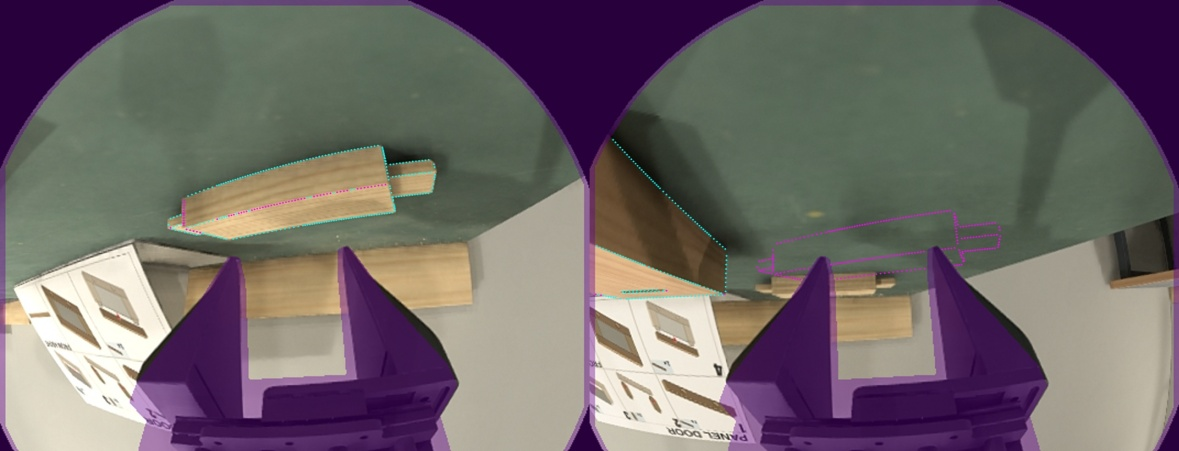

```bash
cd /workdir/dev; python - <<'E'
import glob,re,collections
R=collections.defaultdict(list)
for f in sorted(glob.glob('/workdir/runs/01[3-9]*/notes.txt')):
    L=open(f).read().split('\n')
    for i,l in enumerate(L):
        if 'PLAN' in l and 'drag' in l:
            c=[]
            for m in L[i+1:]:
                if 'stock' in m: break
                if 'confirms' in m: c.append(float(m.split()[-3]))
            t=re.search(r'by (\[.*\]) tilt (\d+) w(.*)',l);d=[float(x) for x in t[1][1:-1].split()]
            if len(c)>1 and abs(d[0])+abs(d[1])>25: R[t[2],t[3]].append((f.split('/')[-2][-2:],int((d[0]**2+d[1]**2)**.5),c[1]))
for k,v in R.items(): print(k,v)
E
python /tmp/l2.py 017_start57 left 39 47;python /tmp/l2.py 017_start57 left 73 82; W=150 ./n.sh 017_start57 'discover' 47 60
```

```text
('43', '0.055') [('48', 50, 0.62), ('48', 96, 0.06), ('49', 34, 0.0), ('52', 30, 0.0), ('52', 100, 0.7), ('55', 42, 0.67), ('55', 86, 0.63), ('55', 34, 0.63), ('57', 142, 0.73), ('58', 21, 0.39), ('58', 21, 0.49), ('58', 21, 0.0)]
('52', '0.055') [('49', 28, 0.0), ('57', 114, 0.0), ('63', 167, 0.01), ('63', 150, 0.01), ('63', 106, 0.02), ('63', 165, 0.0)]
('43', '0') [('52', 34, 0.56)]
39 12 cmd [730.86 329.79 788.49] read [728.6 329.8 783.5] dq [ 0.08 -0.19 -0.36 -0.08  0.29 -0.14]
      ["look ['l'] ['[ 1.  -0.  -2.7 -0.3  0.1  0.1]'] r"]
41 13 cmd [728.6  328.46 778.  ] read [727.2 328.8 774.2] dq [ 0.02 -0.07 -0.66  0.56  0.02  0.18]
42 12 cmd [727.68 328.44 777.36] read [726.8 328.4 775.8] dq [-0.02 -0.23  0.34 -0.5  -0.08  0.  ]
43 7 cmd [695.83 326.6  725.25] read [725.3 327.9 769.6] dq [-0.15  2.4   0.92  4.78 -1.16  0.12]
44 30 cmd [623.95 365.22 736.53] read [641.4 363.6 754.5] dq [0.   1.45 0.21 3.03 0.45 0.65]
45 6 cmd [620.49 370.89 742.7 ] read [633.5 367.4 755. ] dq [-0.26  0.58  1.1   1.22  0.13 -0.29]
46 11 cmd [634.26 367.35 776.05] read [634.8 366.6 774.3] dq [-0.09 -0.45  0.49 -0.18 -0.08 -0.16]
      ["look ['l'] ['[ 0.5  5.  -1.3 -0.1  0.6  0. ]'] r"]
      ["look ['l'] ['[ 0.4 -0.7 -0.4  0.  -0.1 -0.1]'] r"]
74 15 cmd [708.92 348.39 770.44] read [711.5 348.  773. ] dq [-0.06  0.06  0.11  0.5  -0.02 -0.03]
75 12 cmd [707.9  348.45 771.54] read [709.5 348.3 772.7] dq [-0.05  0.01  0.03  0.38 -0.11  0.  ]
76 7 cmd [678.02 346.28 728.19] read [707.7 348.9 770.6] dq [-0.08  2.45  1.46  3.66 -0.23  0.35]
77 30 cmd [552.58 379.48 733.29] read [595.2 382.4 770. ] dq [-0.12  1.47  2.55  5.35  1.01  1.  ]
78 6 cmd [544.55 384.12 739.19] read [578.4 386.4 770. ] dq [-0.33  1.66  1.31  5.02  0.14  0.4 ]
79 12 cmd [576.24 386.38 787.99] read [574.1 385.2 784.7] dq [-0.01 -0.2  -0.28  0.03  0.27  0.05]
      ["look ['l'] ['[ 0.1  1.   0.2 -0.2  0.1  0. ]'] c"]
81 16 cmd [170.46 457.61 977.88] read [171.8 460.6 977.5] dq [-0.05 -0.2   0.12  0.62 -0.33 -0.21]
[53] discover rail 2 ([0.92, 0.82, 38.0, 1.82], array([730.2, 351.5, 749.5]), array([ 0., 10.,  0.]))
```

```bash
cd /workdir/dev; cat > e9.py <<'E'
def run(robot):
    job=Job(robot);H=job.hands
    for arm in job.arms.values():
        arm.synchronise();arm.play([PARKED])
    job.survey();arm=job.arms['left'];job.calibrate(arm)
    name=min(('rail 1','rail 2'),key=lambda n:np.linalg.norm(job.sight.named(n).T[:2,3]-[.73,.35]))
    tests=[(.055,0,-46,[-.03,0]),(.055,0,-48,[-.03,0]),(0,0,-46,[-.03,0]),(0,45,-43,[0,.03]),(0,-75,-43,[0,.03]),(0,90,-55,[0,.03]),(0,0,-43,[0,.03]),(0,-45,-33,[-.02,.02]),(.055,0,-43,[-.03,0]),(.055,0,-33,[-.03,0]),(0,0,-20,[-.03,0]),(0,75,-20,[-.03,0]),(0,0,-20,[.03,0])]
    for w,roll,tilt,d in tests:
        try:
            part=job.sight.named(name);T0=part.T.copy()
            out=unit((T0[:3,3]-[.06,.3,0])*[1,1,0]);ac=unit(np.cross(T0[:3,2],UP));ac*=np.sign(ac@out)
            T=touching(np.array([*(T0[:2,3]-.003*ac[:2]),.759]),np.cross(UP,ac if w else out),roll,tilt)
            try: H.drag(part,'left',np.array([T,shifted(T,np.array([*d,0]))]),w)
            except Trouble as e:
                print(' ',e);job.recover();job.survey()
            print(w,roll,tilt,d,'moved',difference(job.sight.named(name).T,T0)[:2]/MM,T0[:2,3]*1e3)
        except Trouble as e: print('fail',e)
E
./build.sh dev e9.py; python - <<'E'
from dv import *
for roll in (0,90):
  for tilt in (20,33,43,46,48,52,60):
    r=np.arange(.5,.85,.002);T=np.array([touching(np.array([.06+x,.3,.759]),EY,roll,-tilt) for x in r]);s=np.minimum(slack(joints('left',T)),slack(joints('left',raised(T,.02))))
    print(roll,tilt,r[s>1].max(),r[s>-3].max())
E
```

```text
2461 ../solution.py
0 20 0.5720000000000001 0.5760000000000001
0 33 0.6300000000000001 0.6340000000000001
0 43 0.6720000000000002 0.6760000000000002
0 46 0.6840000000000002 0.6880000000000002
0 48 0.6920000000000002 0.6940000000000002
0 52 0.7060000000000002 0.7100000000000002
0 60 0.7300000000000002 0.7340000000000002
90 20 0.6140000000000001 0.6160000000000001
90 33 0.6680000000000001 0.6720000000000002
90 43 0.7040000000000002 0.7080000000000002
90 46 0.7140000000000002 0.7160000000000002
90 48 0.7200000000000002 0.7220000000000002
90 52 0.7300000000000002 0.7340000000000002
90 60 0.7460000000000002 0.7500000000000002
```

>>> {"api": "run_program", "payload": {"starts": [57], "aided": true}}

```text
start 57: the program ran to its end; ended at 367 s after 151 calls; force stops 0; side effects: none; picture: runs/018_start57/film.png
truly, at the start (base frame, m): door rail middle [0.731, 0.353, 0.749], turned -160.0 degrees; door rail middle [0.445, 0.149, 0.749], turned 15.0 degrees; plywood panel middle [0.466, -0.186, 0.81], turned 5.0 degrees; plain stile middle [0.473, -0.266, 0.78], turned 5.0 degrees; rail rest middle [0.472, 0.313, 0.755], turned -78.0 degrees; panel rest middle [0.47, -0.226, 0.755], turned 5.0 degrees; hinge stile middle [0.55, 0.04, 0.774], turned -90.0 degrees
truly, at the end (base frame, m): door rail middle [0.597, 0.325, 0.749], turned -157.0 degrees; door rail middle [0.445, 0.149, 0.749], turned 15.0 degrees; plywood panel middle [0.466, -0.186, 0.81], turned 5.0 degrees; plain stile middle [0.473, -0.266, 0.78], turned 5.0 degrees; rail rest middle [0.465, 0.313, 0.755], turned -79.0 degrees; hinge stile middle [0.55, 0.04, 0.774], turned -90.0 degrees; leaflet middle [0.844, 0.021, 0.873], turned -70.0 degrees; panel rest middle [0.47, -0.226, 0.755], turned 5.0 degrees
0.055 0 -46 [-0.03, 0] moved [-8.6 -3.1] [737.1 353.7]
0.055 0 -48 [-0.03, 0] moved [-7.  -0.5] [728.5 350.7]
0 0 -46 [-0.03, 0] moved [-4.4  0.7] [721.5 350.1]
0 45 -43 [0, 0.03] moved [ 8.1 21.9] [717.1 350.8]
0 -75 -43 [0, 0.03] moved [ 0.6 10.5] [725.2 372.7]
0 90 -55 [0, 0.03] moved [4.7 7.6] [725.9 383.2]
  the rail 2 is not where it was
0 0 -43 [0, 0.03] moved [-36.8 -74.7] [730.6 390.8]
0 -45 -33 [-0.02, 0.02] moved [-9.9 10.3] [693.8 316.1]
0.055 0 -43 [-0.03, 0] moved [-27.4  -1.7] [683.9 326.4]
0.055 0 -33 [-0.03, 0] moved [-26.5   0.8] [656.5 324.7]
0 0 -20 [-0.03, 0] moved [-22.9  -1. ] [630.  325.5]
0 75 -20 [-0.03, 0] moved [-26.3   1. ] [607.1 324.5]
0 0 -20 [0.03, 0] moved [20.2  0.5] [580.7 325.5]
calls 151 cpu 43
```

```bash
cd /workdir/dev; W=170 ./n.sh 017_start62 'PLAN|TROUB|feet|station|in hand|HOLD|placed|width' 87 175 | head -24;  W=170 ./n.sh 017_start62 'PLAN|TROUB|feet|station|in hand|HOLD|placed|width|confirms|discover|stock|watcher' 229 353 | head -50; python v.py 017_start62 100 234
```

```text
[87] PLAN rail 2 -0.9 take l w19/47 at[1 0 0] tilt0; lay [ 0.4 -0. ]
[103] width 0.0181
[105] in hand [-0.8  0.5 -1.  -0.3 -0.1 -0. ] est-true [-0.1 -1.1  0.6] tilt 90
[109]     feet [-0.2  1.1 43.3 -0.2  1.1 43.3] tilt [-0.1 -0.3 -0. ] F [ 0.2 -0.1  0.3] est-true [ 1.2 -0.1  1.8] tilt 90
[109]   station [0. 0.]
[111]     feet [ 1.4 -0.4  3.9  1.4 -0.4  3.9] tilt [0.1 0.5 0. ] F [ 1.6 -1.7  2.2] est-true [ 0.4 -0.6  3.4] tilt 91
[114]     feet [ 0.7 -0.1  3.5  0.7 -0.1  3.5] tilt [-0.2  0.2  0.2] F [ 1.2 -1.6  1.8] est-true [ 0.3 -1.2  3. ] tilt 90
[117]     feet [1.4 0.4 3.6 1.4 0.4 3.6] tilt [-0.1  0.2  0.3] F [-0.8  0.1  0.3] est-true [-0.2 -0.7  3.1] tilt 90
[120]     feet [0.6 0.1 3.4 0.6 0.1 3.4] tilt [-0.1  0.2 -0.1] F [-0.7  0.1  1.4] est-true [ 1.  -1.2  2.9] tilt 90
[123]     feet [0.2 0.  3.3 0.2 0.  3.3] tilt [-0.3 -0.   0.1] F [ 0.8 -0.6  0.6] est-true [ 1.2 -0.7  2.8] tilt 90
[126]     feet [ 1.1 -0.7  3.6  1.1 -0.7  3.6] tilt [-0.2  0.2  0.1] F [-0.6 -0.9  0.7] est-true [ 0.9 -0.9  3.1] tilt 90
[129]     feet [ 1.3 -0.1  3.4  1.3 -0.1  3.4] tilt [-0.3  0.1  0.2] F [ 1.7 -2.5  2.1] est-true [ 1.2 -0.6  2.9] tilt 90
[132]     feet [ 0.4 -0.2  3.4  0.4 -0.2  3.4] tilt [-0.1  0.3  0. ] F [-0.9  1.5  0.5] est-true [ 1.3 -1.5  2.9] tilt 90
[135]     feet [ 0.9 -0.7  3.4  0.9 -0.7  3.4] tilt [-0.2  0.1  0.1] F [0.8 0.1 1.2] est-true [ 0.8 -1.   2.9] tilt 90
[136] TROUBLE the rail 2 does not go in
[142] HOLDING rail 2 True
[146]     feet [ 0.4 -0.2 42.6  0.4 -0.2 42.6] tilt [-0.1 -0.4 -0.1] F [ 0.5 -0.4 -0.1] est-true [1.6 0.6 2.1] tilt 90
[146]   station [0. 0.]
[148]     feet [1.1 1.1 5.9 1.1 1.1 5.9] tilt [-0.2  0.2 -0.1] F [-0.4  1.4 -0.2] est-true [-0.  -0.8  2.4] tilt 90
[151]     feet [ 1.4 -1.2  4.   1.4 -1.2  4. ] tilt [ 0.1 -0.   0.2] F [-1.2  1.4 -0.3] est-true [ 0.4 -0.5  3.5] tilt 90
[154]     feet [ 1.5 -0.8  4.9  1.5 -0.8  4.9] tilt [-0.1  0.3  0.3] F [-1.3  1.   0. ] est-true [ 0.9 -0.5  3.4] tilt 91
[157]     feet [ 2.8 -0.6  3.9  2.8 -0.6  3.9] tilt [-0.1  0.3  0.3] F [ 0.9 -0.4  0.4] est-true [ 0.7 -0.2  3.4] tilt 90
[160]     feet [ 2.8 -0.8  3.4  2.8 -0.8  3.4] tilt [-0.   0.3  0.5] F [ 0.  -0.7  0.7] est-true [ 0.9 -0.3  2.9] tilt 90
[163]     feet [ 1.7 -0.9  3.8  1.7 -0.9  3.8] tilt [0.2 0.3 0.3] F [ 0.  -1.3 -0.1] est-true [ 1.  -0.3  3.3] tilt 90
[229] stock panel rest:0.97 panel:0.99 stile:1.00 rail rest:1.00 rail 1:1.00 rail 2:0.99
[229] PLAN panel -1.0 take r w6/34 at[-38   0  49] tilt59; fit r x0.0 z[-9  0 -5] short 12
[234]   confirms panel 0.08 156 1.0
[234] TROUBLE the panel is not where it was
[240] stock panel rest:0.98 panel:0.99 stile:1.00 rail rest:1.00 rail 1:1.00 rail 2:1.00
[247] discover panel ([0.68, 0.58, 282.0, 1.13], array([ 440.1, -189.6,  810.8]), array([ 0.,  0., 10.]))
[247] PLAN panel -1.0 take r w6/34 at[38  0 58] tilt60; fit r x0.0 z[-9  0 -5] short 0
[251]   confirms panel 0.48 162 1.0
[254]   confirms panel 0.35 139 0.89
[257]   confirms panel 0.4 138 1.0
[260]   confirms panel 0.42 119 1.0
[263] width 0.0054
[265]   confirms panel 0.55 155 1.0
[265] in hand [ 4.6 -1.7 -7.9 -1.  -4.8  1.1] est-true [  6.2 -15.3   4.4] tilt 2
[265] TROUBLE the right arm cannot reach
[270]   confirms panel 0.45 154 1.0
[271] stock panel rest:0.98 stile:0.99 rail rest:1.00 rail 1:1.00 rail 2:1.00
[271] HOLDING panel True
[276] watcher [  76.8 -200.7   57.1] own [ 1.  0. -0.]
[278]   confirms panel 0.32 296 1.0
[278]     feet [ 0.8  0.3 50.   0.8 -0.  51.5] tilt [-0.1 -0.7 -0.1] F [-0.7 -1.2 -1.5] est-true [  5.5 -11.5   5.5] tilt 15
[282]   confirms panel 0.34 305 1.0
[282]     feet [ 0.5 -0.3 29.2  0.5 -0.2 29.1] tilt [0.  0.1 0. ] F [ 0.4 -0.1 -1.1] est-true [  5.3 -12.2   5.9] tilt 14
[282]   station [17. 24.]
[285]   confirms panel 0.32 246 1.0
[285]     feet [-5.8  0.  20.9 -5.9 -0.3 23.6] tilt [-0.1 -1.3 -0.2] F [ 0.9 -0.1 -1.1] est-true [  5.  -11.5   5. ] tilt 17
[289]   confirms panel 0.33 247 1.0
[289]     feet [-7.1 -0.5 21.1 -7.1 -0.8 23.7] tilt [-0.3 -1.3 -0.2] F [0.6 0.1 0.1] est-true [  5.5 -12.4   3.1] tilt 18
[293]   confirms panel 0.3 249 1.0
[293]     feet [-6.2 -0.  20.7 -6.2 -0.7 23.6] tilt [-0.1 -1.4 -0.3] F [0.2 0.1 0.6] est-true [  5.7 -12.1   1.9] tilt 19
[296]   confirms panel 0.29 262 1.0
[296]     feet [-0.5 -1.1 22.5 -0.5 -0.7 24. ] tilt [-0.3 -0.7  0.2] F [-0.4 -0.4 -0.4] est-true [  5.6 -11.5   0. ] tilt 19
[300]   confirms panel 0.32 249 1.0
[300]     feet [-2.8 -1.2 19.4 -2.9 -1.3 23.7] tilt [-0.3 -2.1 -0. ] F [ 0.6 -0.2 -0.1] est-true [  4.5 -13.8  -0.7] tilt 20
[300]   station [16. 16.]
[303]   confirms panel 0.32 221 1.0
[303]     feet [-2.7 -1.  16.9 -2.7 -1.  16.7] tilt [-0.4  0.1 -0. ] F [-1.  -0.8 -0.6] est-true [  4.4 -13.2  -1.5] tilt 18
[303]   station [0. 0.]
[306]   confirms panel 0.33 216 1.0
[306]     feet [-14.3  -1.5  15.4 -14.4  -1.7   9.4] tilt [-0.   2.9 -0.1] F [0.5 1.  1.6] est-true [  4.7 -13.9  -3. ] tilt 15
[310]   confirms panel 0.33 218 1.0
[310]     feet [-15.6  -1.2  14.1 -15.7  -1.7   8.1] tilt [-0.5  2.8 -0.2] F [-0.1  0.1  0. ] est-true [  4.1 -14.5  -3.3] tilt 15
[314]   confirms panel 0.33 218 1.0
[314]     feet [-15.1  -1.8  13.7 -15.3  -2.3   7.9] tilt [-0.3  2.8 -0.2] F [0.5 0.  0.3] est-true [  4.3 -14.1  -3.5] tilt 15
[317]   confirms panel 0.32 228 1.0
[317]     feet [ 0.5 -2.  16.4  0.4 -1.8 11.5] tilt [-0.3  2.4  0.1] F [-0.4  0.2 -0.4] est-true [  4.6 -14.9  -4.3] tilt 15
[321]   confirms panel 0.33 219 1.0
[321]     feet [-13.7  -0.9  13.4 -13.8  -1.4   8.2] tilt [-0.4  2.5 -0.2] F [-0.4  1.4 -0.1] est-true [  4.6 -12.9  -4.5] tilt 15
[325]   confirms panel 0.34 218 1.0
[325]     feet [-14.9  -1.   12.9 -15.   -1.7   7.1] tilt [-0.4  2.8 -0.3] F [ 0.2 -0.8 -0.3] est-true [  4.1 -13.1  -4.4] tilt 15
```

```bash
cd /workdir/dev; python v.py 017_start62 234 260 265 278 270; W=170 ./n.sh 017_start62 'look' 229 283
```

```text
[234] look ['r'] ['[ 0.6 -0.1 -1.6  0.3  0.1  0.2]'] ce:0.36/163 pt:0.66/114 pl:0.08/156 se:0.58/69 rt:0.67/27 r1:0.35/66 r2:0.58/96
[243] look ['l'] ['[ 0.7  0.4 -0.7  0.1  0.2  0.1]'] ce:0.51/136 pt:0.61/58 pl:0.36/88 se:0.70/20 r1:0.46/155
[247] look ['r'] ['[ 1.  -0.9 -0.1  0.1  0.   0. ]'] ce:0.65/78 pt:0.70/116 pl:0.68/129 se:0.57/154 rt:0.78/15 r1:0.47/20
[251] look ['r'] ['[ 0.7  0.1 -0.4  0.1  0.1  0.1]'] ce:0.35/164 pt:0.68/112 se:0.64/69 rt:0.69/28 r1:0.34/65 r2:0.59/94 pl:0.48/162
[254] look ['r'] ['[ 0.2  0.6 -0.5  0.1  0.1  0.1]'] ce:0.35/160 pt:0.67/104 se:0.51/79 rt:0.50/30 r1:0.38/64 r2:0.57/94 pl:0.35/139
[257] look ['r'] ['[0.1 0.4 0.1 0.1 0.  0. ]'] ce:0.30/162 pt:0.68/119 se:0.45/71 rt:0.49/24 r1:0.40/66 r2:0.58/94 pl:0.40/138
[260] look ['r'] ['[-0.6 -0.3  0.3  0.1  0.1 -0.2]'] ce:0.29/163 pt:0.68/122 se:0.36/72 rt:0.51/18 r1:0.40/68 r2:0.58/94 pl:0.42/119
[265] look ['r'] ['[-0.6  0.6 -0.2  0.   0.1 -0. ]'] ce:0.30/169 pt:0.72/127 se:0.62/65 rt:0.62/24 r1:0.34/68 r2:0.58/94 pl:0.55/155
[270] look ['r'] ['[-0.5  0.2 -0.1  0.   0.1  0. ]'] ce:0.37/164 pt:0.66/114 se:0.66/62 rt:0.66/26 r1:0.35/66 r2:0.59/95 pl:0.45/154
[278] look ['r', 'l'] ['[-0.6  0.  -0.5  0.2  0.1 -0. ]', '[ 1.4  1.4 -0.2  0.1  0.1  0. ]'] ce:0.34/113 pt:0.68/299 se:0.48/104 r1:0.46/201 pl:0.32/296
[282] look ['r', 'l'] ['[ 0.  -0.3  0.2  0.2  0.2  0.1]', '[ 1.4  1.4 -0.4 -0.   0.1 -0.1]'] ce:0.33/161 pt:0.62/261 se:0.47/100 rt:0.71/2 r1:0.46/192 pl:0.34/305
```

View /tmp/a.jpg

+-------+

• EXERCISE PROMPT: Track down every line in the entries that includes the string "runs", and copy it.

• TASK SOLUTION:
for f in sorted(glob.glob('/workdir/runs/01[3-9]*/notes.txt')):
start 57: the program ran to its end; ended at 367 s after 151 calls; force stops 0; side effects: none; picture: runs/018_start57/film.png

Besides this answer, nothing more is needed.